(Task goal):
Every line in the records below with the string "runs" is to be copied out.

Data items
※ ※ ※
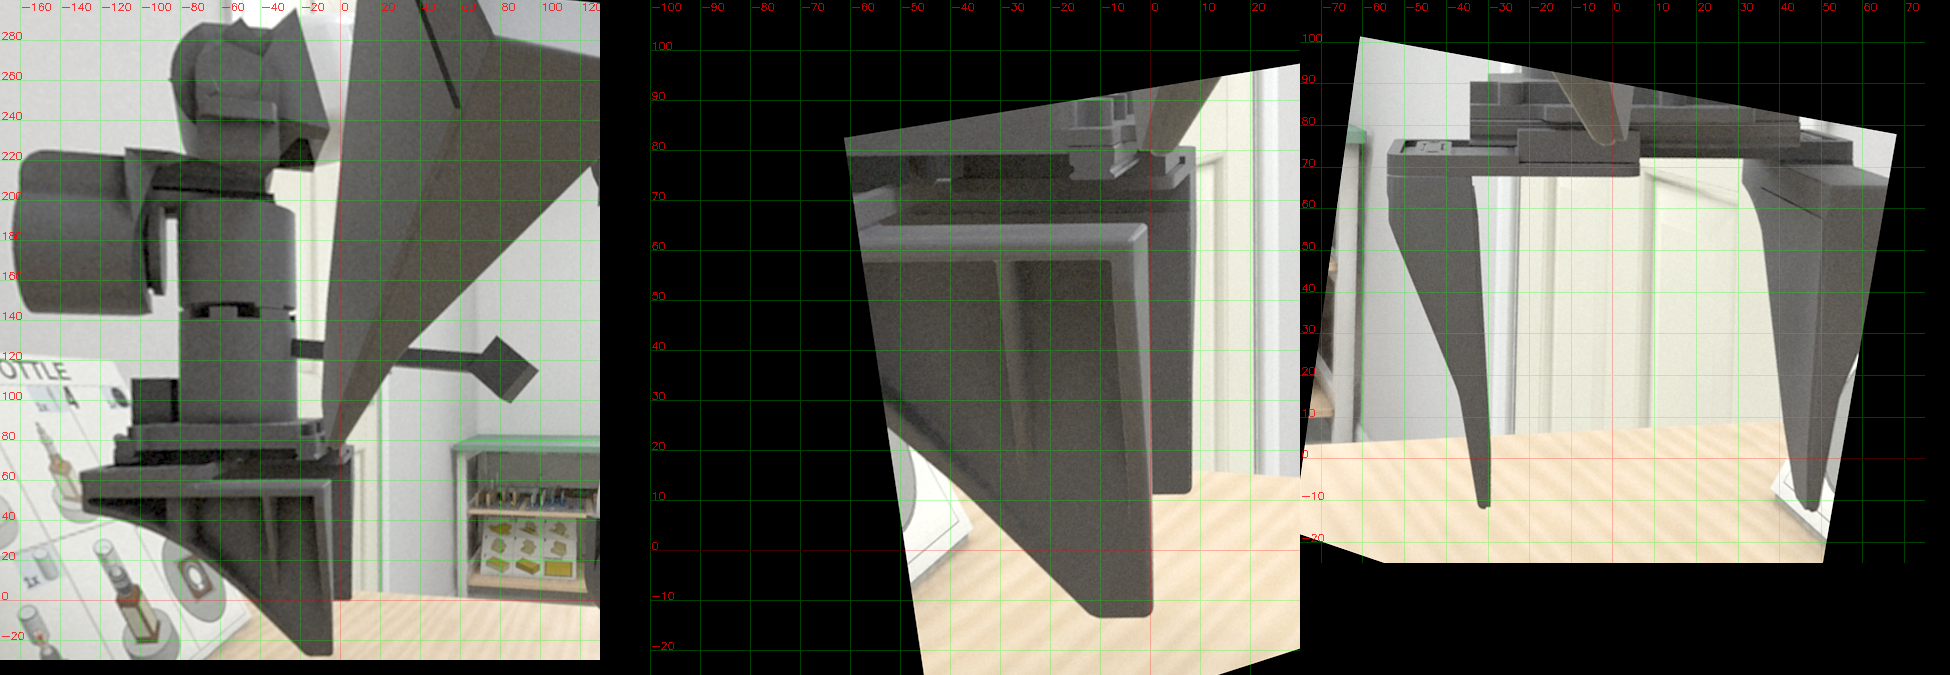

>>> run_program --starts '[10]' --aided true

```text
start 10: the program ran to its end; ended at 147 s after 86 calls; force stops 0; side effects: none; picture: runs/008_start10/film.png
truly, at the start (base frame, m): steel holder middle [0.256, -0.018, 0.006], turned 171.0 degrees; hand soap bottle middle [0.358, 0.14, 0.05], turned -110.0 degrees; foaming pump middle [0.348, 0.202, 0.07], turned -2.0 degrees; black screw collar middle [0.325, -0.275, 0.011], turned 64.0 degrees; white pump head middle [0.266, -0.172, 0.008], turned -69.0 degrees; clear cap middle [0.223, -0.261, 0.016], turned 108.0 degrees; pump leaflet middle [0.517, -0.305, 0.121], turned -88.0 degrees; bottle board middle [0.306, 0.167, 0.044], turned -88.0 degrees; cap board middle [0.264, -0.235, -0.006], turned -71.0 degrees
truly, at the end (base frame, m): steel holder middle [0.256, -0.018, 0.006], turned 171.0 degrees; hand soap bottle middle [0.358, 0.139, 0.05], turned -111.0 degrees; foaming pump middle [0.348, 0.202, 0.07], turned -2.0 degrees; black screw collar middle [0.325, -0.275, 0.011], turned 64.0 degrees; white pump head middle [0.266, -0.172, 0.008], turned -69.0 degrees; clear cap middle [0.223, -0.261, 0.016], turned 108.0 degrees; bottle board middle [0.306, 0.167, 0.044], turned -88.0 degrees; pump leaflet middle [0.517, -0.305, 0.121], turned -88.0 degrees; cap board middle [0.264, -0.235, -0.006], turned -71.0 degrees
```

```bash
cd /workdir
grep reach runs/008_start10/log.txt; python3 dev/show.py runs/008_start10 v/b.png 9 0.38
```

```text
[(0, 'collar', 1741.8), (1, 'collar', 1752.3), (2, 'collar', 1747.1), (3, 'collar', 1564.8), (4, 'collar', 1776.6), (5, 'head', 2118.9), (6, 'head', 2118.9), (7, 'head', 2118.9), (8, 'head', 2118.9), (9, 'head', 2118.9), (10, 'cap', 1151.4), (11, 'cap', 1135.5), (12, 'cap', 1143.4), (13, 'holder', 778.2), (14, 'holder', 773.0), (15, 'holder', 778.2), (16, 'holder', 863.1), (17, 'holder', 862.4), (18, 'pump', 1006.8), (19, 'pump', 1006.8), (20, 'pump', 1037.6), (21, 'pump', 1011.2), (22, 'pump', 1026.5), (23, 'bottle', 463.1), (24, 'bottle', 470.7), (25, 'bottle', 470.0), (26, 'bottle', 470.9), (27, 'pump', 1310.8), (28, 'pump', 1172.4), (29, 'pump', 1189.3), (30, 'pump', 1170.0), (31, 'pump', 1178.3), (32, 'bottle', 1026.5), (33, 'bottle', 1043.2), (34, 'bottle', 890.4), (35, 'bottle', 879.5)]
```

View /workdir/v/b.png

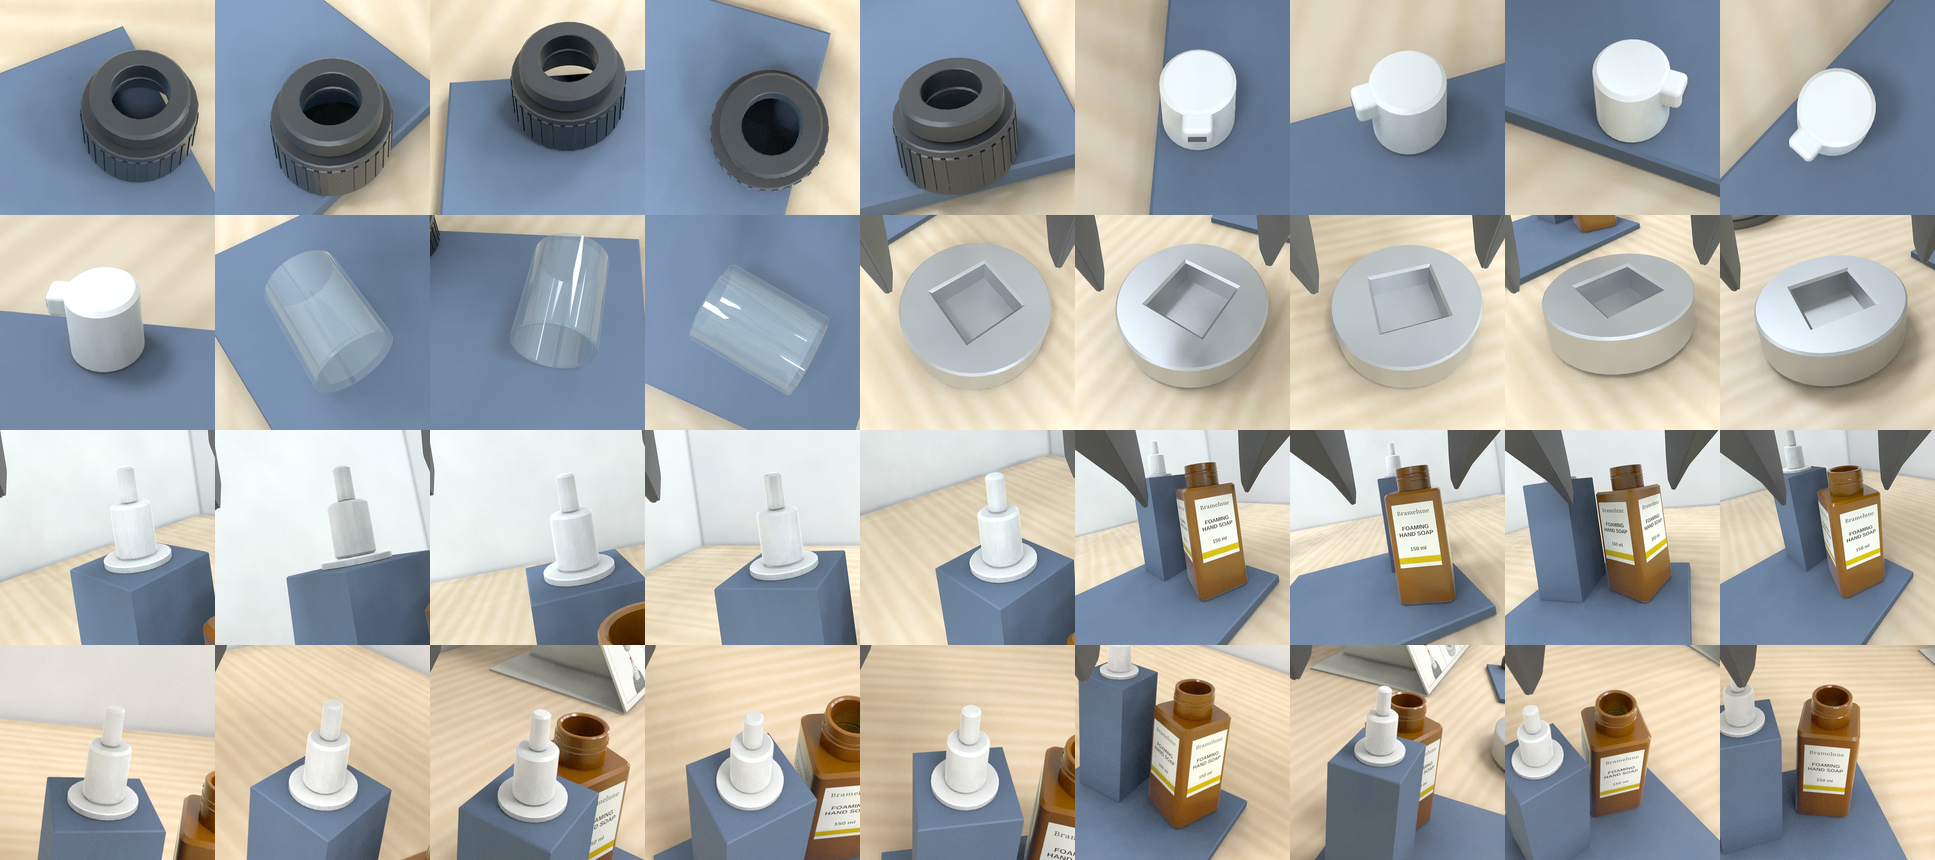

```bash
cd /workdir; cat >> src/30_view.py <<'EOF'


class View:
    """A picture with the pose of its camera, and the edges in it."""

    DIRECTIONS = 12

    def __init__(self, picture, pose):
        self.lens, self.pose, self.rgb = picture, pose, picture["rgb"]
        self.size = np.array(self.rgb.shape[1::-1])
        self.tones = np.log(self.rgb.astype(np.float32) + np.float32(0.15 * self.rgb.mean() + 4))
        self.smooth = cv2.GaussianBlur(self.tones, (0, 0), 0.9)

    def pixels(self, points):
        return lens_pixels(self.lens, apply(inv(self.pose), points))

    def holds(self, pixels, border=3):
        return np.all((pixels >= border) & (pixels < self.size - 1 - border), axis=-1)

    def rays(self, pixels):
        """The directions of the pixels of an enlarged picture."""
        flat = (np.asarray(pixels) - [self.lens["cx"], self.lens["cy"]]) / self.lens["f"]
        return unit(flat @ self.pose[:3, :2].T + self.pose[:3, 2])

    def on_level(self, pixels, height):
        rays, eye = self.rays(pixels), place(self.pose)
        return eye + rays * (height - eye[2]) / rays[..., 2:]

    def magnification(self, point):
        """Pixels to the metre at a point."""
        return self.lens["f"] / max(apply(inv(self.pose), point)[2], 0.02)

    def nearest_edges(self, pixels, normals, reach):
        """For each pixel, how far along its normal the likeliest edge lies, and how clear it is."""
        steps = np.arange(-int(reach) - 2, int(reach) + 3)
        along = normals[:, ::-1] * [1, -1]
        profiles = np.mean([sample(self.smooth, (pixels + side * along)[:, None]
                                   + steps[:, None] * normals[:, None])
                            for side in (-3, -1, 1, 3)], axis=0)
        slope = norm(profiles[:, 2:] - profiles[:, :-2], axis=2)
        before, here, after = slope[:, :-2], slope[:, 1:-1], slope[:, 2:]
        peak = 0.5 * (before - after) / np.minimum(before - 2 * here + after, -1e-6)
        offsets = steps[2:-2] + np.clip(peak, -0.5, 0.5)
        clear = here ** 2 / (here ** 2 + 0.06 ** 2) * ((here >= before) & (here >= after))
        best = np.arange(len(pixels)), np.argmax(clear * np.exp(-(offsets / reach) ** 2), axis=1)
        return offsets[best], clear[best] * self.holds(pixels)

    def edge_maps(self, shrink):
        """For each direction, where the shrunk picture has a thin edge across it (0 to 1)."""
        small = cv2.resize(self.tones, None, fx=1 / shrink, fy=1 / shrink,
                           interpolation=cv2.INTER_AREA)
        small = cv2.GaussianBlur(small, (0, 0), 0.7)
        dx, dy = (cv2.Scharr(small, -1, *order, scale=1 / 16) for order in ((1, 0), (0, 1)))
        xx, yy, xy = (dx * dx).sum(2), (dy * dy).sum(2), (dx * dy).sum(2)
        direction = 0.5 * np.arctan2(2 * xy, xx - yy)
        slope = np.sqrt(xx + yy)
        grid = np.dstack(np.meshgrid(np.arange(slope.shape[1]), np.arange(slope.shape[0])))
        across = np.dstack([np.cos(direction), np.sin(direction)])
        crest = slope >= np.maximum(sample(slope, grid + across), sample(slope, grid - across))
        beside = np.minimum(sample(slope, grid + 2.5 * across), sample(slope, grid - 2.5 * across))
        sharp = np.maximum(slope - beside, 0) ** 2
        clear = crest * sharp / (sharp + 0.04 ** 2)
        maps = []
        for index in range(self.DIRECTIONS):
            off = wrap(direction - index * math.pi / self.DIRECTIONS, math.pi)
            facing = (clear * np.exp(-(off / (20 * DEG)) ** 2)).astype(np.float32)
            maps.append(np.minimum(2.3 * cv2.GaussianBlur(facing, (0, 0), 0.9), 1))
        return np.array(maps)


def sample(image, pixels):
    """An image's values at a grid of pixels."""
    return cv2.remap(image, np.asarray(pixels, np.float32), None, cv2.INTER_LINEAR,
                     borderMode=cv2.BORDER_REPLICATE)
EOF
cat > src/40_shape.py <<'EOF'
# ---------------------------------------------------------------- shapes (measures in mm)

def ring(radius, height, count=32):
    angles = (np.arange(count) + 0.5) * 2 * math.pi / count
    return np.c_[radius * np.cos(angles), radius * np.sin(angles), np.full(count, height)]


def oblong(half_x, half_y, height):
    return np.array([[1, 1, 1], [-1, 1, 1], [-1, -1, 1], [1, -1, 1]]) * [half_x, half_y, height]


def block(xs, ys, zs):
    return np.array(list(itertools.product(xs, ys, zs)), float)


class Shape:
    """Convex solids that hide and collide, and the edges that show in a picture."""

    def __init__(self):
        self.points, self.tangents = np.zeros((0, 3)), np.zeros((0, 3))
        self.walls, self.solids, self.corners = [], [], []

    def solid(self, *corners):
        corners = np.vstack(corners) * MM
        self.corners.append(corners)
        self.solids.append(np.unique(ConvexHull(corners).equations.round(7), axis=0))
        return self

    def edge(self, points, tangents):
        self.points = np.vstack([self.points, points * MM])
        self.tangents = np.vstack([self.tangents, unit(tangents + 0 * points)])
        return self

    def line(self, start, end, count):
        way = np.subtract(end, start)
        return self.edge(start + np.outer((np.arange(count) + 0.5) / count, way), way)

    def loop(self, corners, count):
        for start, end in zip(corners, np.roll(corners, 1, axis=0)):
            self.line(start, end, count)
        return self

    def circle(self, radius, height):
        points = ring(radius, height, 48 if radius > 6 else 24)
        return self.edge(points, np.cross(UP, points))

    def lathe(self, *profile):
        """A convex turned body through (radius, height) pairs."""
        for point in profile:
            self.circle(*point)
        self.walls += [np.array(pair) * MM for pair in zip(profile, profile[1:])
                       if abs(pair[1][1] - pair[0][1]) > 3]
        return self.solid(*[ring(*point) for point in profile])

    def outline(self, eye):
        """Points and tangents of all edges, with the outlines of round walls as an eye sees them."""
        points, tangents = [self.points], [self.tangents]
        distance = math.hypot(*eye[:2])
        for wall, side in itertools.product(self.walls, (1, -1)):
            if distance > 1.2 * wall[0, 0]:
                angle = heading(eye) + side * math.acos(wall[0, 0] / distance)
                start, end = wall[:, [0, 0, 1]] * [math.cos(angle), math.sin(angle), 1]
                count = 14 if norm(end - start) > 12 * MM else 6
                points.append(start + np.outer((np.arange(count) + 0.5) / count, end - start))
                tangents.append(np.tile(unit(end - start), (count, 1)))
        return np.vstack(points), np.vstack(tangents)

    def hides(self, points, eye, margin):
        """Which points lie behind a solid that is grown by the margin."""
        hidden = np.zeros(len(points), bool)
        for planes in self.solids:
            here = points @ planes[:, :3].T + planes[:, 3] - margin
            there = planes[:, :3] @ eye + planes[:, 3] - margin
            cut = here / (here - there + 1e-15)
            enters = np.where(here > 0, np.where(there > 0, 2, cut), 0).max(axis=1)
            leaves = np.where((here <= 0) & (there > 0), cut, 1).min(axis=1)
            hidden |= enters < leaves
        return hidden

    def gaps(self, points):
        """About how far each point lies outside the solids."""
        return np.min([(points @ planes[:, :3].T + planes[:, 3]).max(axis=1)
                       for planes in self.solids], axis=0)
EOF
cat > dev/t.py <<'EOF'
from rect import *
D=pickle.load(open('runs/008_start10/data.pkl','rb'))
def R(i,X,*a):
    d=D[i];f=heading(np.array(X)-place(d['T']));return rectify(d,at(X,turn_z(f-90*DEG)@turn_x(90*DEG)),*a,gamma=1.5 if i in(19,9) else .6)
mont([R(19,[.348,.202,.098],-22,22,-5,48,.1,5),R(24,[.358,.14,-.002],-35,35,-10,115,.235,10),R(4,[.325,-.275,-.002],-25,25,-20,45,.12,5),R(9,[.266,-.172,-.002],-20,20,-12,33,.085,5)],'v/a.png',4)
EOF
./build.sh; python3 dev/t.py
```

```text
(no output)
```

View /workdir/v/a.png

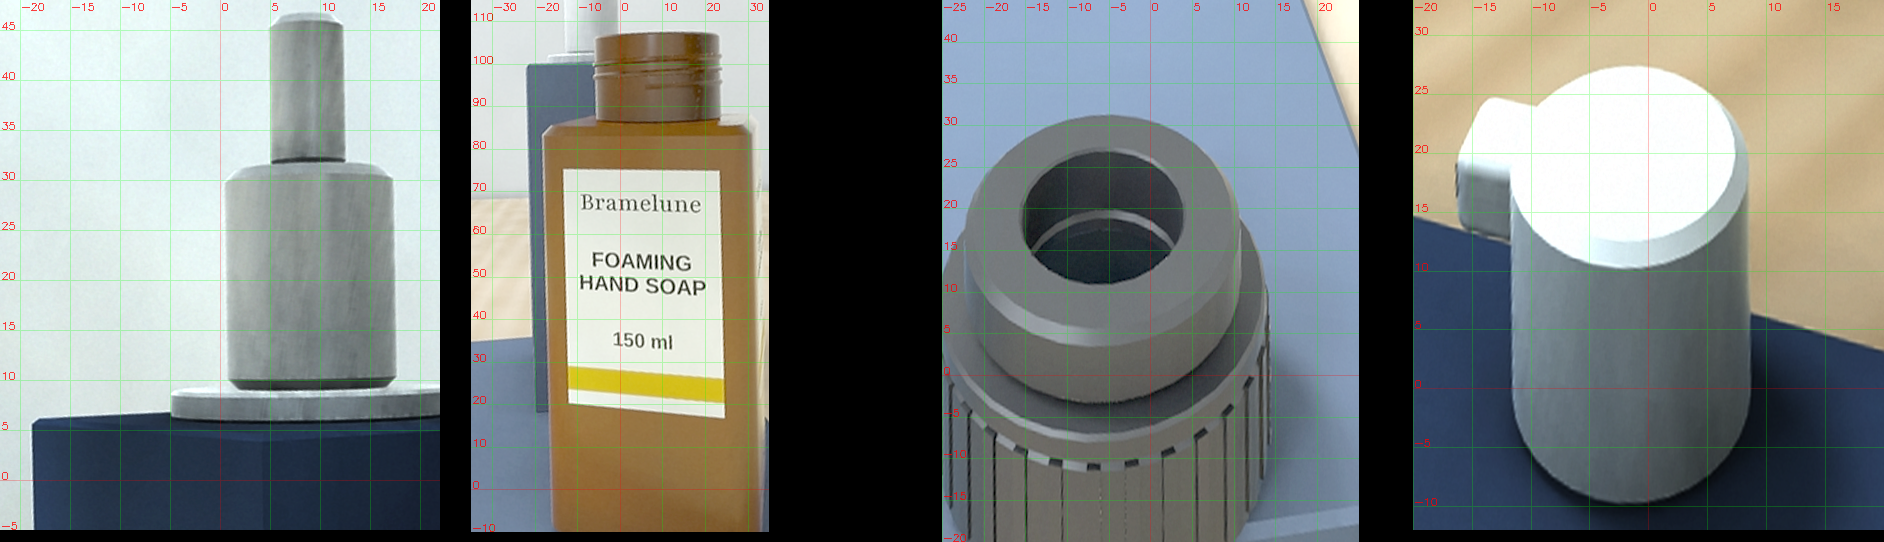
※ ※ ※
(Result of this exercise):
start 10: the program ran to its end; ended at 147 s after 86 calls; force stops 0; side effects: none; picture: runs/008_start10/film.png
grep reach runs/008_start10/log.txt; python3 dev/show.py runs/008_start10 v/b.png 9 0.38
D=pickle.load(open('runs/008_start10/data.pkl','rb'))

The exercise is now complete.